Браки во Филиппсбурге
Шрифт:
Надо думать, господин Фолькман тоже заметил, что Маутузиус, хотя и потерял большой круг слушателей, намеревался держать речь для меньшей аудитории. А потому он неприметно, но все же так, что и Маутузиус это видел, подозвал кивком жениха и невесту, к которым со своей благожелательной речью мог бы обратиться сейчас директор Филиппсбургского государственного театра и политический деятель христианской партии Маутузиус. Альвин обрадовался, что Анна Фолькман и ее жених пополнили кружок тех, кто остался верен Маутузиусу, и стали главной целью оратора, ему же с Ильзой это приносило известное облегчение, им теперь не придется одним исполнять тяжкую обязанность слушателей. Но пусть даже Маутузиус, будучи весьма популярным оратором, заблуждался, тем не менее он, по сравнению с господином тен Бергеном, был великим психологом и обладал достаточным опытом, чтобы верно оценить восприимчивость публики. Он добровольно и вполне благодушно закончил речь, своего рода призыв к помолвленным, и предложил слушателям закрепить сказанное бокалом вина у бара. Так во второй стадии вечера Альвин стал собутыльником влиятельного деятеля христианской партии.

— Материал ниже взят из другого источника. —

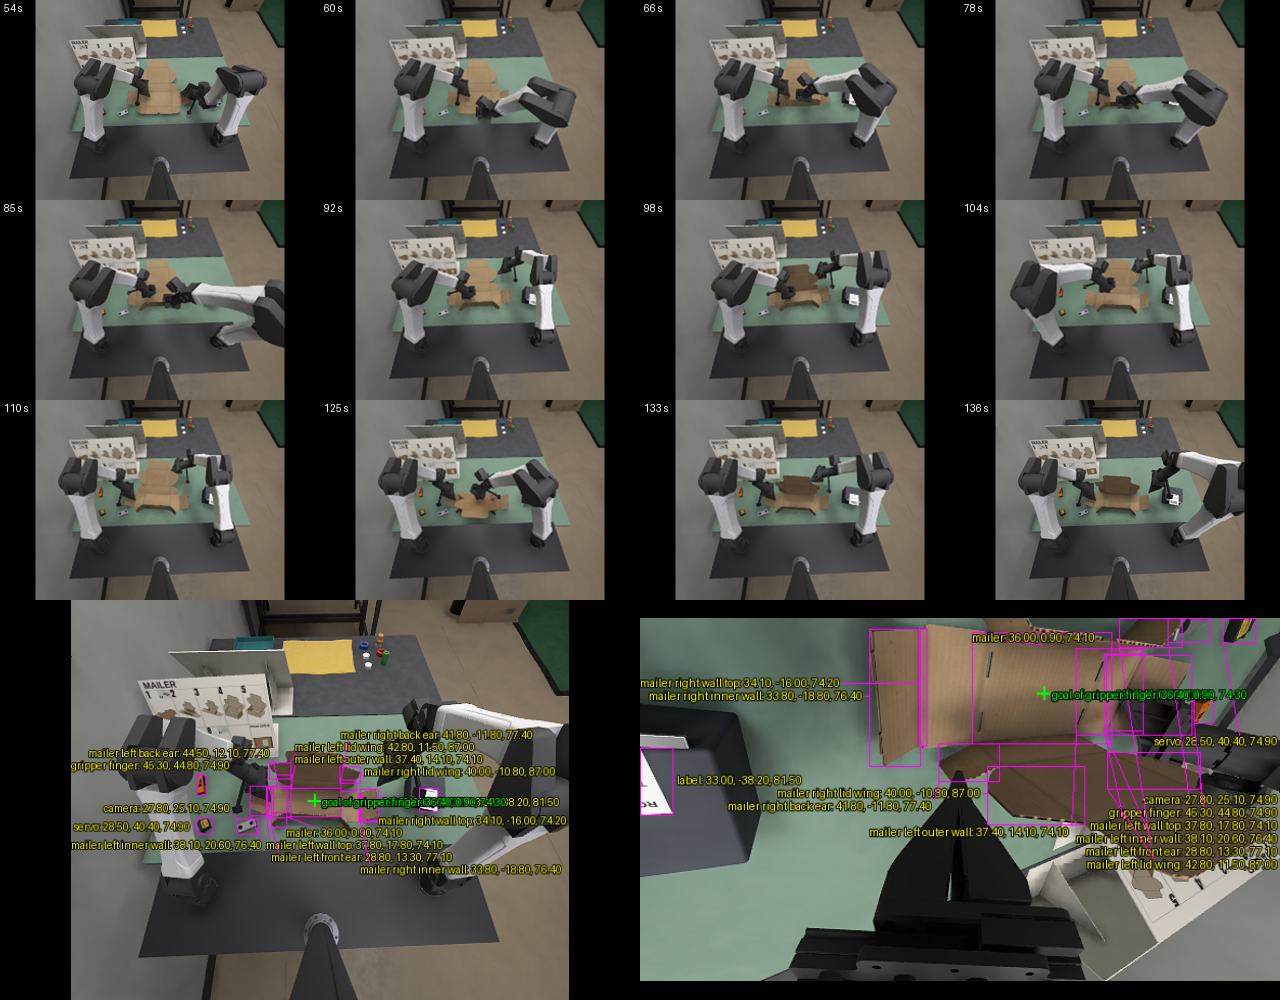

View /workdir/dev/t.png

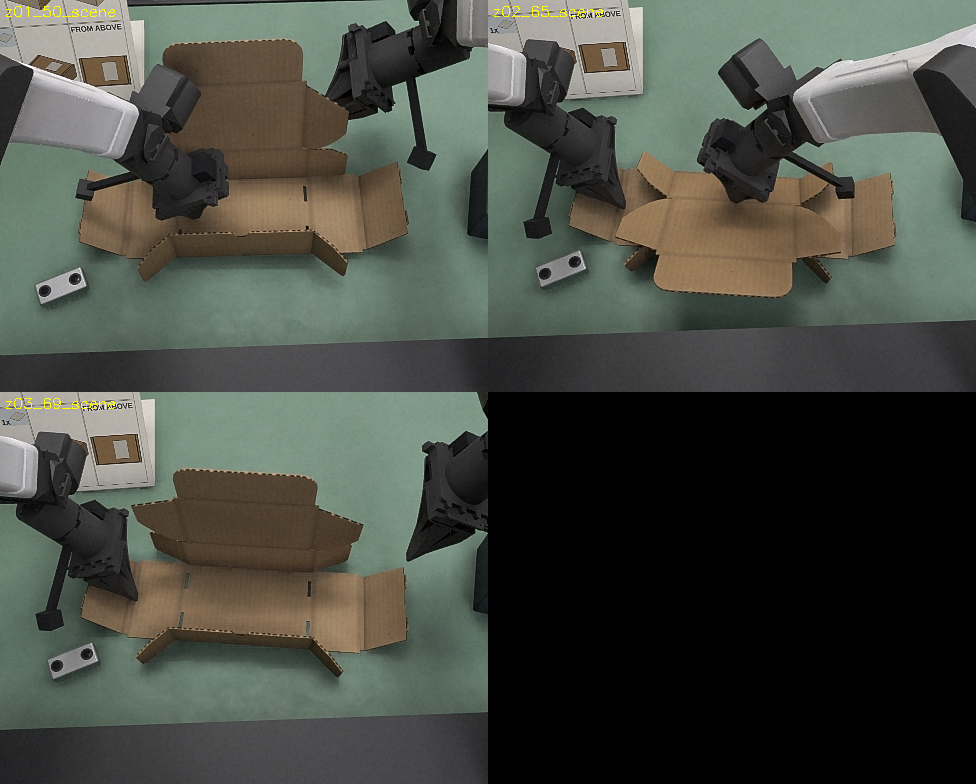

По дороге к домашнему бару Альвин увидел в соседнем салоне стол, заваленный подарками. Он тотчас обратил на это внимание Ильзы и потребовал, чтобы она в их месячном расчете «прав-неправ» проставила одно очко в его пользу. Дело в том, что он просил Ильзу купить подарок для жениха и невесты. Ильза же ответила, что это вовсе не нужно, не так они дружны с Фолькманами, а с Бойманом вообще, можно считать, незнакомы.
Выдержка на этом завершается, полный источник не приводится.